Desde entonces, la Real Academia Española, a la que me honro pertenecer y de la que fui director, cierra su tradicional almuerzo de Navidad y brinda por el Año Nuevo con turrones, dulces y sidra de El Gaitero. Recuerdo al gran Francisco Ayala guardando, a escondidas, polvorones de El Gaitero para llevarlos a su esposa.

Llegados a este punto hay un aspecto sobre el que quiero reclamar vuestra atención. El Gaitero es una empresa familiar. José Cardín Zaldivar pertenece a la cuarta generación de los Fernández en el grupo de Valle, Ballina y Fernández. Desde Ángel Fernández, fundador de El Gaitero, junto con Valle y con Ballina, sigue la línea familiar con Enriqueta Fernández Pando, la abuela de Pepe; con el doctor, médico, que me asistió cuando yo nací, José Cardín Fernández, su padre, y él es Pepe, que representa a la cuarta generación.

Uno de los méritos, a mi juicio, el mérito sobresaliente de nuestro homenajeado de hoy, es el esfuerzo y logro del mantenimiento de la armonía familiar.
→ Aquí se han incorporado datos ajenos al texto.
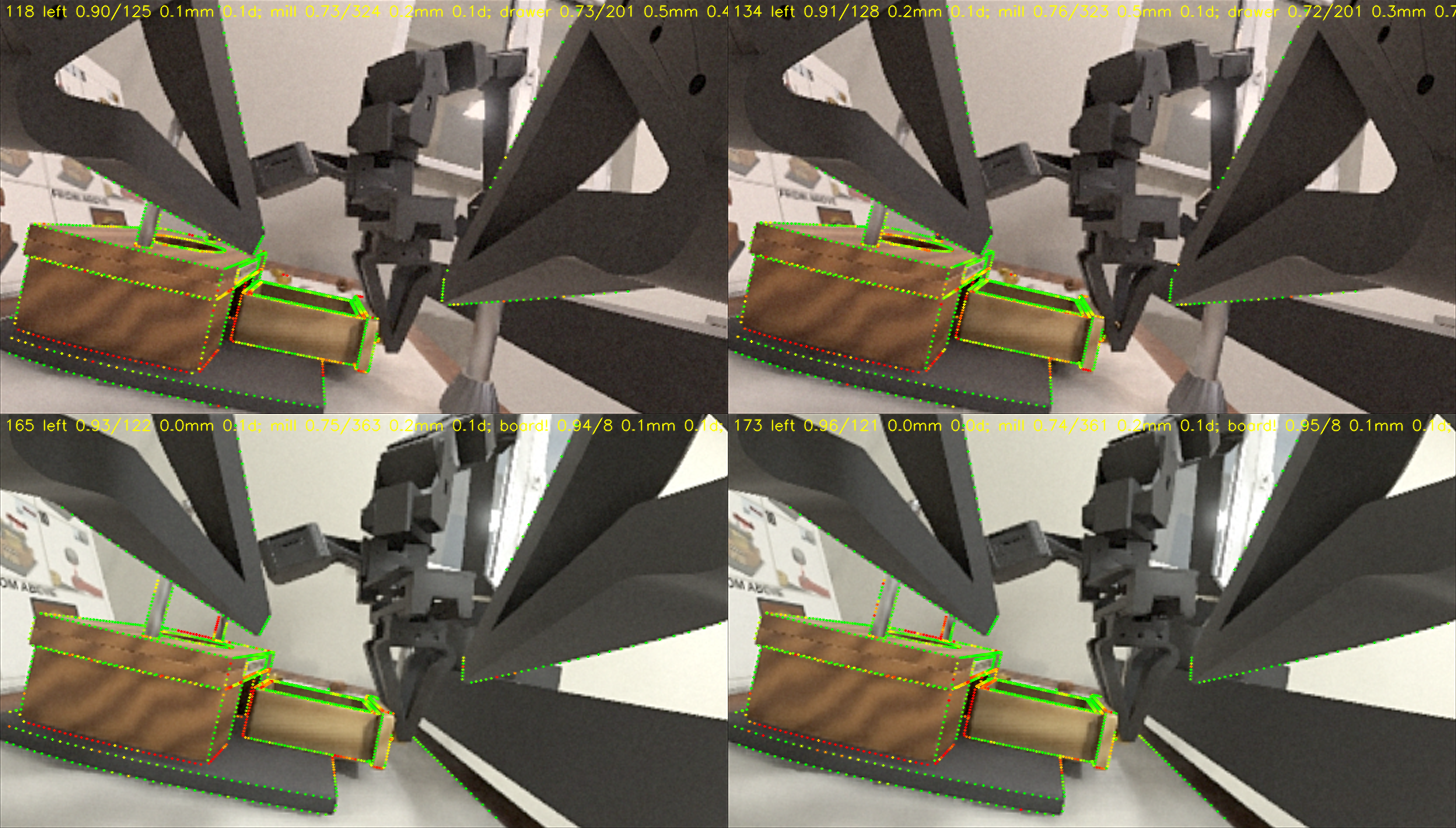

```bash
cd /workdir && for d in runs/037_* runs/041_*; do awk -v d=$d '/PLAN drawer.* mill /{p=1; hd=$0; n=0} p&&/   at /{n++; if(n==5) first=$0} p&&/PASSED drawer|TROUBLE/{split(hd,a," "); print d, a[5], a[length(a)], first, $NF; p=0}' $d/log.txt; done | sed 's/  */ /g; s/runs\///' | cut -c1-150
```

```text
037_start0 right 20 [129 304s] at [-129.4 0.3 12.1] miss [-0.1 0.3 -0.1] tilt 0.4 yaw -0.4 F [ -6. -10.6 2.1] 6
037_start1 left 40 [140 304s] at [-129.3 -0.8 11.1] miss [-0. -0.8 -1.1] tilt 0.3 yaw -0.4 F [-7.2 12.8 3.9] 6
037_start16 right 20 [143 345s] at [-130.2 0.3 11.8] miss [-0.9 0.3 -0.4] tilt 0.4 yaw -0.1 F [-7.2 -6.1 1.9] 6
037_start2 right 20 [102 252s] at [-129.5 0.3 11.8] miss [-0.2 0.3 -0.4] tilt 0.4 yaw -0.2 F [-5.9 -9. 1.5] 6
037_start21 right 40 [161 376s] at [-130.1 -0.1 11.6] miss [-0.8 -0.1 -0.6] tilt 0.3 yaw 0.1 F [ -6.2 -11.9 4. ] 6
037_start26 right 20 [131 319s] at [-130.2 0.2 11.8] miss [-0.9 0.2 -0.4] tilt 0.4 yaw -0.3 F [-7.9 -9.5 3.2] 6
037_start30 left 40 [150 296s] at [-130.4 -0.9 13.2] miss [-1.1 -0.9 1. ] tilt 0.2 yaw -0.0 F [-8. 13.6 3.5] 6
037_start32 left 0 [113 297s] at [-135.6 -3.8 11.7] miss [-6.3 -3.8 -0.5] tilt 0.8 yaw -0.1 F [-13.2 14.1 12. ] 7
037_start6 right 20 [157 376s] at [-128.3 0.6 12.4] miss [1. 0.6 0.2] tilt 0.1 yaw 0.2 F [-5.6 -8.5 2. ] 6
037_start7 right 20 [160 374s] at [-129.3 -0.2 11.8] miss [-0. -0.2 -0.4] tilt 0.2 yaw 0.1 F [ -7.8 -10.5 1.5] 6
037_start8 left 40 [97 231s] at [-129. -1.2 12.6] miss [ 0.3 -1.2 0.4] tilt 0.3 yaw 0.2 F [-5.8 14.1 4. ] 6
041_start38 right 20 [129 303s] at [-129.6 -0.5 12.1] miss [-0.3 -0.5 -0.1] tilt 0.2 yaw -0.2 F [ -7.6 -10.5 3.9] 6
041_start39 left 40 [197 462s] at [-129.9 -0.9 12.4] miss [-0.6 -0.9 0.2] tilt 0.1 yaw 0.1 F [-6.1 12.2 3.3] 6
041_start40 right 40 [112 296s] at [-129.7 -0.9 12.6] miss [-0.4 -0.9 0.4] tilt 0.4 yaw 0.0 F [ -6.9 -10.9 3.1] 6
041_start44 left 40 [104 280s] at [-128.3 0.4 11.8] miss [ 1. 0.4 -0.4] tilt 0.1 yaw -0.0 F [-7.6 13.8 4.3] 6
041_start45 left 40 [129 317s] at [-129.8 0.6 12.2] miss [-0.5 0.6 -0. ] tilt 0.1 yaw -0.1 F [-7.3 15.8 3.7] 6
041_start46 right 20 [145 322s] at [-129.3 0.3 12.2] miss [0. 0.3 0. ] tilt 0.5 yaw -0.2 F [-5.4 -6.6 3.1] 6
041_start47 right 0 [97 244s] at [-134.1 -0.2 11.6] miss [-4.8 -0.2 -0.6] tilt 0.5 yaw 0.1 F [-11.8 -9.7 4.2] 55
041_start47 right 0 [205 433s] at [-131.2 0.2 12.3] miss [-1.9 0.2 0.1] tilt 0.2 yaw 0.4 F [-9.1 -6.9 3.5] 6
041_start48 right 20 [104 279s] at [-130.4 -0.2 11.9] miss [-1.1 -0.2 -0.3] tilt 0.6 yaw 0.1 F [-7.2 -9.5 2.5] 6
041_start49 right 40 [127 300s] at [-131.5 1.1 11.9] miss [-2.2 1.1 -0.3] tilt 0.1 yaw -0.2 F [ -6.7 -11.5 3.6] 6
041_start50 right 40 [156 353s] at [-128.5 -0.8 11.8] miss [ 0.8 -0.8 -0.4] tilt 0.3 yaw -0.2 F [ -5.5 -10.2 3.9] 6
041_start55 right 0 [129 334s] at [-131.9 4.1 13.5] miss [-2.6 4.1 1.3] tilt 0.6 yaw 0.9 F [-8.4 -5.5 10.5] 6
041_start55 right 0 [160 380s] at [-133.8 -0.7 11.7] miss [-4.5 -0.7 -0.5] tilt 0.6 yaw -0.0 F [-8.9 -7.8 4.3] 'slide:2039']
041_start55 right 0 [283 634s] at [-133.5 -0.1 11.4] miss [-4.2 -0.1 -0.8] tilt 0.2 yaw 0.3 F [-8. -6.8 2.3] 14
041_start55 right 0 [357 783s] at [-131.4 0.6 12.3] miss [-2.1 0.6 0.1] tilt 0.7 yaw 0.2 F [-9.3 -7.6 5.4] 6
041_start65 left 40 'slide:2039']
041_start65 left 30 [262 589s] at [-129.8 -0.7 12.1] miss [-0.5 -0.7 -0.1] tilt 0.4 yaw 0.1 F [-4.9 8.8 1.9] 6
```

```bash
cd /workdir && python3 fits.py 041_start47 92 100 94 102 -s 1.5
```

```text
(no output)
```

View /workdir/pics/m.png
La ha conseguido con el acierto de constituir un protocolo que agrupa a todos los accionistas de la rama Fernández y un Consejo de Familia en el que están representantes de las generaciones cuarta y quinta y que tiene por objeto la toma conjunta de decisiones de más del 90% del accionariado de Valle, Ballina y Fernández. Sólo Pepe sabe lo que ha costado y cuesta obtener y mantener vivo ese acuerdo. Y todos nosotros sabemos la categoría empresarial, familiar y humana con que lo hace.

Todo ello lo convierte en justo acreedor del premio Álvarez Margaride. Carmen, la esposa y viuda de José Luis, puede testificar el grado de amistad que nos unía a José Luis y a mí. Yo admiraba su gran profesionalidad, cómo logró conectar empresas alemanas y empresas españolas, y sobre todo su calidad humana. Él me animaba a hacer realidad sueños y proyectos concretos en favor de la lengua española. Por eso me pareció un acierto la creación de este premio que lleva su nombre y que Javier Vega de Seoane y Pep Oliu hacen posible.

Un premio es grande si lo hacen crecer quienes lo reciben. El premio Álvarez Margaride ha ido creciendo año tras año y este año, si se me permite decirlo, da un estirón al añadir al elenco de los premiados a Pepe Cardín Zaldivar. Cuando uno repasa la lista de quienes como él han sido agraciados, se da cuenta de algo de importancia decisiva y es que este premio Álvarez Margaride, digámoslo ya, precisamente por quienes lo merecen, honra a Asturias y honra a España.